Small long-distance companies like Accutel often cut corners, explains Von Hefner. "They're run by people who are either convicted felons or lawyers," he says. "They have criminal minds. Are criminals smart? Yeah. The average person who's involved in schemes like these has to be smart to keep up. But you can't equate intelligence with ethics."
Telecom titans such as WorldCom weren't Arne Soreide's only victims. He was apparently good at avoiding bill collectors. Soreide would shell out cash when necessary, Donna Kim alleges, but he'd first try to find a way out of paying. When Cable & Wireless threatened to cut off Accutel's service for lack of payment, for instance, Soreide simply jumped to WorldCom, according to the federal indictment. When WorldCom threatened, Soreide moved over to Sprint. It was a game in which Soreide was champion.
Soreide played that game with Accutel's offices at 1060 S. Federal Hwy. in Delray Beach. Until October 1998, he rented the space for Accutel for $5,775 per month under a three-year lease that had started in April 1997.
On a Friday afternoon in October 1998, building owner Dennis Udwin attended a meeting at the office building and noticed a moving truck in the parking lot, according to his deposition in a pending lawsuit over the matter. Udwin was shocked. "They hadn't notified us or anything," he explained.
Then the landlord walked into Accutel's office and met with Soreide. "What are you doing?" he said he asked. "What's going on here?"
"I have another company moving in here," Udwin recalled Soreide telling him. "I'm moving somewhere else."
But Udwin suspected trouble. "I sincerely hope that you plan on honoring your lease," he told Soreide.
Yet Soreide apparently had no such plans. He was moving the company to his own place. Soreide had created three separate corporations -- 100 Sample Realty, 150 Sample Realty, and Oconto Real Estate Holdings -- that he was using to divert Accutel money to and then buy property in Broward and Palm Beach counties, according to the federal indictment.
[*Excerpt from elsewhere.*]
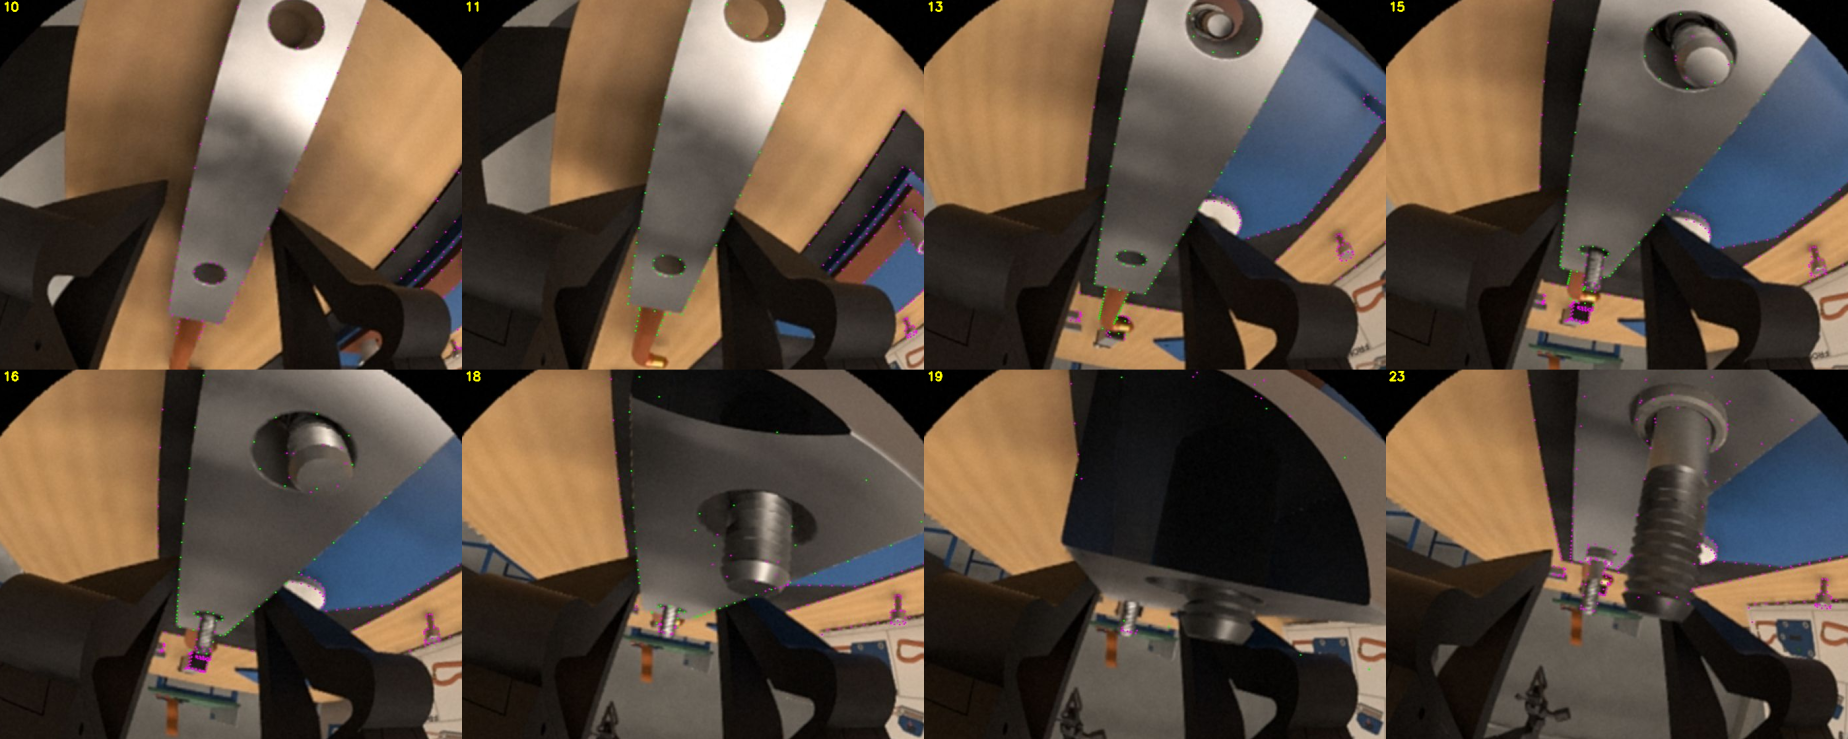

One of those properties was an office building at 100 E. Sample Rd. in Pompano Beach, the next and final home of the Norwegian's telecom headquarters.
From October 1998 to August 1999, according to the indictment, Soreide routed significant amounts of money out of Accutel and into his real estate companies. He also cut checks to his wife for thousands of dollars. During this period, the Soreides purchased a $2.5 million home in Boca Raton's exclusive Royal Palm Yacht & Country Club, allegedly using Accutel assets.
Donna Kim helped with the books at the time, and she remembers one incident that illustrated Soreide's extravagance. "What do I do with this thing called DCOTA?" she asked Soreide, referring to a $14,000 receipt from the Design Center of the Americas in Dania Beach. "What did you buy from them?"